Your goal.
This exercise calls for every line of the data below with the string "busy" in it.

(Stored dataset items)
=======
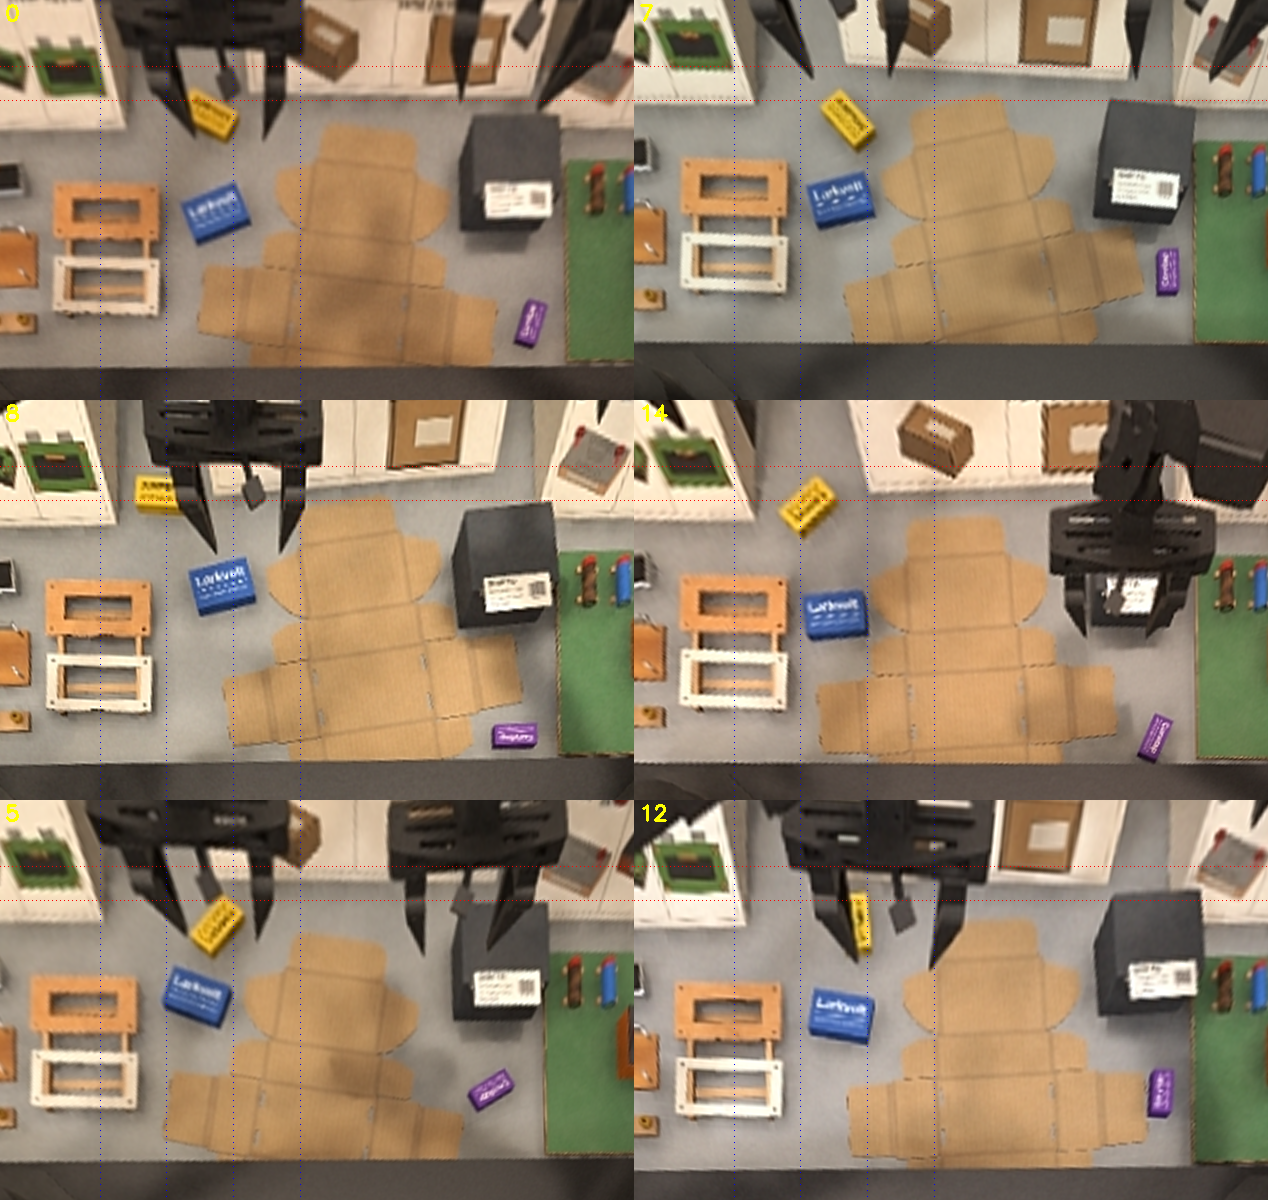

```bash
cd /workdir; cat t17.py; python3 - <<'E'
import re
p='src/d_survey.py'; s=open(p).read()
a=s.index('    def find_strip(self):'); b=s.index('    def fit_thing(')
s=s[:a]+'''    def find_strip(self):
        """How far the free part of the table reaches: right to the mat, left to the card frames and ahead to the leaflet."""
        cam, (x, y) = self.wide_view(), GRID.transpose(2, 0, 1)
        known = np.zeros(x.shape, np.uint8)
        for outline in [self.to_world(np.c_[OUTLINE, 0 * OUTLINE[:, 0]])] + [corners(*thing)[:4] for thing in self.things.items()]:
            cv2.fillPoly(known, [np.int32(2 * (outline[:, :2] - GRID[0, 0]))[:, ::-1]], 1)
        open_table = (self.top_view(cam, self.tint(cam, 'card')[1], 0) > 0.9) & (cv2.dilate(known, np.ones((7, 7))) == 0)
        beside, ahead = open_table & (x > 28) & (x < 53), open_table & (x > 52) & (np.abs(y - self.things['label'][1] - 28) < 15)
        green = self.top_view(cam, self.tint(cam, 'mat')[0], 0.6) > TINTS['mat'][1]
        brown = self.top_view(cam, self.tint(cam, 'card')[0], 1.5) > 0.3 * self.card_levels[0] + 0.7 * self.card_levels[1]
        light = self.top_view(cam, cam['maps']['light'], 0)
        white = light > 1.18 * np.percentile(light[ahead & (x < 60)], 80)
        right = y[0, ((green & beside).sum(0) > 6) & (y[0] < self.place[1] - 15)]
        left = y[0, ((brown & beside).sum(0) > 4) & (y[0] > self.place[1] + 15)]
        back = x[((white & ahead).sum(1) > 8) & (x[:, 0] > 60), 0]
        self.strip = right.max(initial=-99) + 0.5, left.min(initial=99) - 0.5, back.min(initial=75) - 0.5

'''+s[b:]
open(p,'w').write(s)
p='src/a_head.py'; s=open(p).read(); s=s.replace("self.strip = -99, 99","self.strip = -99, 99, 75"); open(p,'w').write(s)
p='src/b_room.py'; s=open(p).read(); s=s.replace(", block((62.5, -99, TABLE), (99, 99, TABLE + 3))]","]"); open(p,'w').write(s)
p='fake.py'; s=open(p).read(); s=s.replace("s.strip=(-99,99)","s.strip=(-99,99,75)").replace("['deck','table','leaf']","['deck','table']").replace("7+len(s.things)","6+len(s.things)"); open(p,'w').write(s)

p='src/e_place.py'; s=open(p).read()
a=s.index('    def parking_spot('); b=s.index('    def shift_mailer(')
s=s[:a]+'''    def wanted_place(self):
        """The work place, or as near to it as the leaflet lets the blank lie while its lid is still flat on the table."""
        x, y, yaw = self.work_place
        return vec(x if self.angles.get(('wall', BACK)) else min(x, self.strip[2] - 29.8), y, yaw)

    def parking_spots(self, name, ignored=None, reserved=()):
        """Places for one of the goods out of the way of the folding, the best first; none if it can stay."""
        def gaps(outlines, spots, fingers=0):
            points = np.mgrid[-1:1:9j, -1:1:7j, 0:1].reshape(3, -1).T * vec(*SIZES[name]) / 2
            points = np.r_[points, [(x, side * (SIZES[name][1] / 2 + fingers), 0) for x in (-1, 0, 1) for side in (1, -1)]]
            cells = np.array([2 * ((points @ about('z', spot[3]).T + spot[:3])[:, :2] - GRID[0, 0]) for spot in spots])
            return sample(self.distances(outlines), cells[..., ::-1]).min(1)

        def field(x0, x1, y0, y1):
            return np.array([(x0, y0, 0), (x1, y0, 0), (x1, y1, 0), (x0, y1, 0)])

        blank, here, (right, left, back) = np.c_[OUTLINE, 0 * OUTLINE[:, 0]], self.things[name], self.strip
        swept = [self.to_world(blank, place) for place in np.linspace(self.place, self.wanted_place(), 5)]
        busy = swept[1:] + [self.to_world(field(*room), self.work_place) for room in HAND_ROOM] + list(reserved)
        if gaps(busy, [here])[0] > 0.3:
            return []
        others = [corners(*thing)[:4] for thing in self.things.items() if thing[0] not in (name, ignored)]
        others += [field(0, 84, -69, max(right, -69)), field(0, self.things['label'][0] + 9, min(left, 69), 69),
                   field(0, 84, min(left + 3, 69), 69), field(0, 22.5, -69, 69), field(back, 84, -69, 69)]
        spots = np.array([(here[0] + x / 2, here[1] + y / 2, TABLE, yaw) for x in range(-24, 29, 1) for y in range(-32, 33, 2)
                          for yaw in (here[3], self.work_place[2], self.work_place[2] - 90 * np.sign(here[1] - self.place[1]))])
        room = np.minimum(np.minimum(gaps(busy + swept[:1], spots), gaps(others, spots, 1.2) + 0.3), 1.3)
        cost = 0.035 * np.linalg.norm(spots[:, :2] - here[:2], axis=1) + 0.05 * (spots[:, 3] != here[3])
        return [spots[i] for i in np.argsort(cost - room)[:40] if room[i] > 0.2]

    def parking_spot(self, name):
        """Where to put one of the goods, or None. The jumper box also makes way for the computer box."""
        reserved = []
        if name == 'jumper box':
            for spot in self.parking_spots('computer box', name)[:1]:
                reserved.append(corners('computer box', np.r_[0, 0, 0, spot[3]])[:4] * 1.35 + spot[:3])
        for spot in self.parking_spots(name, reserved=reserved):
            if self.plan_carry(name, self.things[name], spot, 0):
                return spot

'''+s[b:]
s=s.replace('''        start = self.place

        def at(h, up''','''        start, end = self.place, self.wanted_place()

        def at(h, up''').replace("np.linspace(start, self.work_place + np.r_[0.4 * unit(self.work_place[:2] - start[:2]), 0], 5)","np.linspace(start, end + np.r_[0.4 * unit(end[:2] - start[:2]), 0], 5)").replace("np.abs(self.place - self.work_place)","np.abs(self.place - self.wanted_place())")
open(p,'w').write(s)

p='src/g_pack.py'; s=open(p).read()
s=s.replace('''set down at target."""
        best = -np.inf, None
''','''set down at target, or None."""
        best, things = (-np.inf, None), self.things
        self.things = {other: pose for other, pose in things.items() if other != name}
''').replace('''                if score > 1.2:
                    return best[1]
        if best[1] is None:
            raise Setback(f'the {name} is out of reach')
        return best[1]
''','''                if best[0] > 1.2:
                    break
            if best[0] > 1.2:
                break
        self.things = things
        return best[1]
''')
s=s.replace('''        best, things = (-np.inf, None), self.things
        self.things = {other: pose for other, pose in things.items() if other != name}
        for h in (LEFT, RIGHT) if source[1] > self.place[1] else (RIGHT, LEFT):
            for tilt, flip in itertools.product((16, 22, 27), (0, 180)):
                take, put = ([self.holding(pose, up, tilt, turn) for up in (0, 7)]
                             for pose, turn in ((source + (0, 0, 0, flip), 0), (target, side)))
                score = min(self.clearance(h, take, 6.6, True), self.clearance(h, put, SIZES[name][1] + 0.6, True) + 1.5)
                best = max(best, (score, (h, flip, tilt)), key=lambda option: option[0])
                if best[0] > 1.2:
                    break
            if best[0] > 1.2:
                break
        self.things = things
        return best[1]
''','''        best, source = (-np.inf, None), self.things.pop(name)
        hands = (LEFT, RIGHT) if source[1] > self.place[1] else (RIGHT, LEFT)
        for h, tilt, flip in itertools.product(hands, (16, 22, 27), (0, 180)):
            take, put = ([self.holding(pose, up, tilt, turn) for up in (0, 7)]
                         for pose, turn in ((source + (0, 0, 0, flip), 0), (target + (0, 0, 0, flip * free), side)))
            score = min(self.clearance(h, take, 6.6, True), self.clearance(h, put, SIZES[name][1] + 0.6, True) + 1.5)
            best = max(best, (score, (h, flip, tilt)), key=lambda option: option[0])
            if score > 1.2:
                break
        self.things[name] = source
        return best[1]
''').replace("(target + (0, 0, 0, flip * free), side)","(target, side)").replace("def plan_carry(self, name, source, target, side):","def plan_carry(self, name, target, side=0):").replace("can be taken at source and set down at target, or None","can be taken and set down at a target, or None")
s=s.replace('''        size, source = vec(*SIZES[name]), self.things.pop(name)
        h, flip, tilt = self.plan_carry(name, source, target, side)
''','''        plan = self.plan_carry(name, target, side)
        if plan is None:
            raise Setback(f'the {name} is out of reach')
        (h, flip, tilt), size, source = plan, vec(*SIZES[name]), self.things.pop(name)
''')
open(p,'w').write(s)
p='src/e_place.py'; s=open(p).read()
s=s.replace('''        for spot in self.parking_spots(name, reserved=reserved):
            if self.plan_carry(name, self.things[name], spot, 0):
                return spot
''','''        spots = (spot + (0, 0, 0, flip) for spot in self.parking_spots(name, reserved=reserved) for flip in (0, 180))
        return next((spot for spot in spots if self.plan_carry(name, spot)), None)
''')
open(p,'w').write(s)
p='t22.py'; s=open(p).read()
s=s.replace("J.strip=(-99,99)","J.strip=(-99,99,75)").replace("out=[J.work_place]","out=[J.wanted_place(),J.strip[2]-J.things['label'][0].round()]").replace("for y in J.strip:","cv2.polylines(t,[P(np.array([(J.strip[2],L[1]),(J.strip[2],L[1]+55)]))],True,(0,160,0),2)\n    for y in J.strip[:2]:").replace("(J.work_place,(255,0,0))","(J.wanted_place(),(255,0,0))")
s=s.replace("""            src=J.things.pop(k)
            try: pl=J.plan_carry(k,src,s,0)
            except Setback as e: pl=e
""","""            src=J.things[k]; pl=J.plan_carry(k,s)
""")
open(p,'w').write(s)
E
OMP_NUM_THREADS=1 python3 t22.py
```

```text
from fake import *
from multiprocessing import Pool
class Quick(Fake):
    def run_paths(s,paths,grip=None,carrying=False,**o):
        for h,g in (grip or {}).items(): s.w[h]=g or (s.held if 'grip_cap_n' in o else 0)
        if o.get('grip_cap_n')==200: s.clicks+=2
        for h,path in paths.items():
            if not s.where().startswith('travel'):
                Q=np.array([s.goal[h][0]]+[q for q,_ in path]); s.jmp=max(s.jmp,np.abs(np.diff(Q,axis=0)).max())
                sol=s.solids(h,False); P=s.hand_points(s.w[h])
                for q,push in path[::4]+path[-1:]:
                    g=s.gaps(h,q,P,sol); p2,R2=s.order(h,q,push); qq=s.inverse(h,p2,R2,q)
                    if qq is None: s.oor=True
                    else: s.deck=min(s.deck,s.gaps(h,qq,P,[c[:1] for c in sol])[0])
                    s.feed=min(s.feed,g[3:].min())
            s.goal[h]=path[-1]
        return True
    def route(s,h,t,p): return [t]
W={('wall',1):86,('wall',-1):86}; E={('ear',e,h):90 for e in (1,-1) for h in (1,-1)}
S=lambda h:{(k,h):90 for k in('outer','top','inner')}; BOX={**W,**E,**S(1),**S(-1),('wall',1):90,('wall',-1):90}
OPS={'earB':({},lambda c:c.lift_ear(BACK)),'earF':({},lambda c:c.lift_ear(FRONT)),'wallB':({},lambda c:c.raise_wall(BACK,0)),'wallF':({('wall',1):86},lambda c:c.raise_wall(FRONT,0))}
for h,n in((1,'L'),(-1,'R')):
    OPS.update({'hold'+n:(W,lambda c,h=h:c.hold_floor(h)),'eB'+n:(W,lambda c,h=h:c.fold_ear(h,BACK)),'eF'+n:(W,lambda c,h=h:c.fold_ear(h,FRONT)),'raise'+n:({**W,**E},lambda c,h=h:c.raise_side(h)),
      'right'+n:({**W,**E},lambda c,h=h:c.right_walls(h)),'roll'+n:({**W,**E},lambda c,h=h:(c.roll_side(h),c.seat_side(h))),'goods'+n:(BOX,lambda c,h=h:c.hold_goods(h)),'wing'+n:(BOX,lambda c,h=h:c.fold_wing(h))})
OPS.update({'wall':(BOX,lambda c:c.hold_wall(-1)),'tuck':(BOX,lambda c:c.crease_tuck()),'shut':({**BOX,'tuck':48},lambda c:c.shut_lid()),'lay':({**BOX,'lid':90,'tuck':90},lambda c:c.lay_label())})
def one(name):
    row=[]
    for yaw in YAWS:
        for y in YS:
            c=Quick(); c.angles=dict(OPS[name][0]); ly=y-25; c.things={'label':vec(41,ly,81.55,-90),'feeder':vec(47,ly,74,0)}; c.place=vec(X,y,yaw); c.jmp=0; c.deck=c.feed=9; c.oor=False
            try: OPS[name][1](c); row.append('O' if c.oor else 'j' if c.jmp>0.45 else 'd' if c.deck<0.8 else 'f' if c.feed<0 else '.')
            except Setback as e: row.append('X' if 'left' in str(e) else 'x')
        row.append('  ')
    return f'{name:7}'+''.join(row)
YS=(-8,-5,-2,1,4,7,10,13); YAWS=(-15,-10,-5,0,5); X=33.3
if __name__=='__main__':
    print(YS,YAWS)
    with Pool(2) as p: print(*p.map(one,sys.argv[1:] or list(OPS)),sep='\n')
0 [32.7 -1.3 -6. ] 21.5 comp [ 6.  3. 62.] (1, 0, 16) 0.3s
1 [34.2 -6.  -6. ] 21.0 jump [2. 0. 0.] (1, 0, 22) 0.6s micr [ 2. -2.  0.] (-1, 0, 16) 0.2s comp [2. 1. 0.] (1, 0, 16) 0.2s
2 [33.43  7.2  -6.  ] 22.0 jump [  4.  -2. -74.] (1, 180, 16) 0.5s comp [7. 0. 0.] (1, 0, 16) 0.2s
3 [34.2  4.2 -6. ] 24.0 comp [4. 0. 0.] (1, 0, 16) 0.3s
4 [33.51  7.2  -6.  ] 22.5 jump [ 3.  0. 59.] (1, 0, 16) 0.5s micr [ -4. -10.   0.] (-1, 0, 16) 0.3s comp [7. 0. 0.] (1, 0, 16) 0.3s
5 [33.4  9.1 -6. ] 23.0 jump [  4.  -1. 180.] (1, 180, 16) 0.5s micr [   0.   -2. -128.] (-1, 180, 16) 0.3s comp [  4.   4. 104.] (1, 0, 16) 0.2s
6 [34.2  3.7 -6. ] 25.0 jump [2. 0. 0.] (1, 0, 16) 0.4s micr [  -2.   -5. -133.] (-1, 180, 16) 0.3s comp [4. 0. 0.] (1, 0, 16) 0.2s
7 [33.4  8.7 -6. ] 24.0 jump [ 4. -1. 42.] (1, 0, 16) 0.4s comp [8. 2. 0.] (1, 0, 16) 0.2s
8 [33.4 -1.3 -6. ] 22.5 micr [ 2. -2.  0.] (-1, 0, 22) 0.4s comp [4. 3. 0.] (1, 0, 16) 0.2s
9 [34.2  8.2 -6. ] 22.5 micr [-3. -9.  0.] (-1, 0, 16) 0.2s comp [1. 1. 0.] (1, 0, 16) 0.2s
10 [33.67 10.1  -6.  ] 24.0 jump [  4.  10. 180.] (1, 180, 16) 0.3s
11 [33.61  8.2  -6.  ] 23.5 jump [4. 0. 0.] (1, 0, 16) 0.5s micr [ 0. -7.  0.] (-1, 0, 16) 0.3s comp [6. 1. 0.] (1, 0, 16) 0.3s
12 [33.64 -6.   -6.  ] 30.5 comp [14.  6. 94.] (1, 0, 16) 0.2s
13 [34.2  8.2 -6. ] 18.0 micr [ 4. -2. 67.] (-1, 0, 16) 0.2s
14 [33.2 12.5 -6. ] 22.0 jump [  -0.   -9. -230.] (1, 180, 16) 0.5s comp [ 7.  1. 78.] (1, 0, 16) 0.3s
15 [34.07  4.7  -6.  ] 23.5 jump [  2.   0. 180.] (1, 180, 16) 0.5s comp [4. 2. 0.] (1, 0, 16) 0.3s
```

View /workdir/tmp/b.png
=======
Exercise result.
        busy = swept[1:] + [self.to_world(field(*room), self.work_place) for room in HAND_ROOM] + list(reserved)
        if gaps(busy, [here])[0] > 0.3:
        room = np.minimum(np.minimum(gaps(busy + swept[:1], spots), gaps(others, spots, 1.2) + 0.3), 1.3)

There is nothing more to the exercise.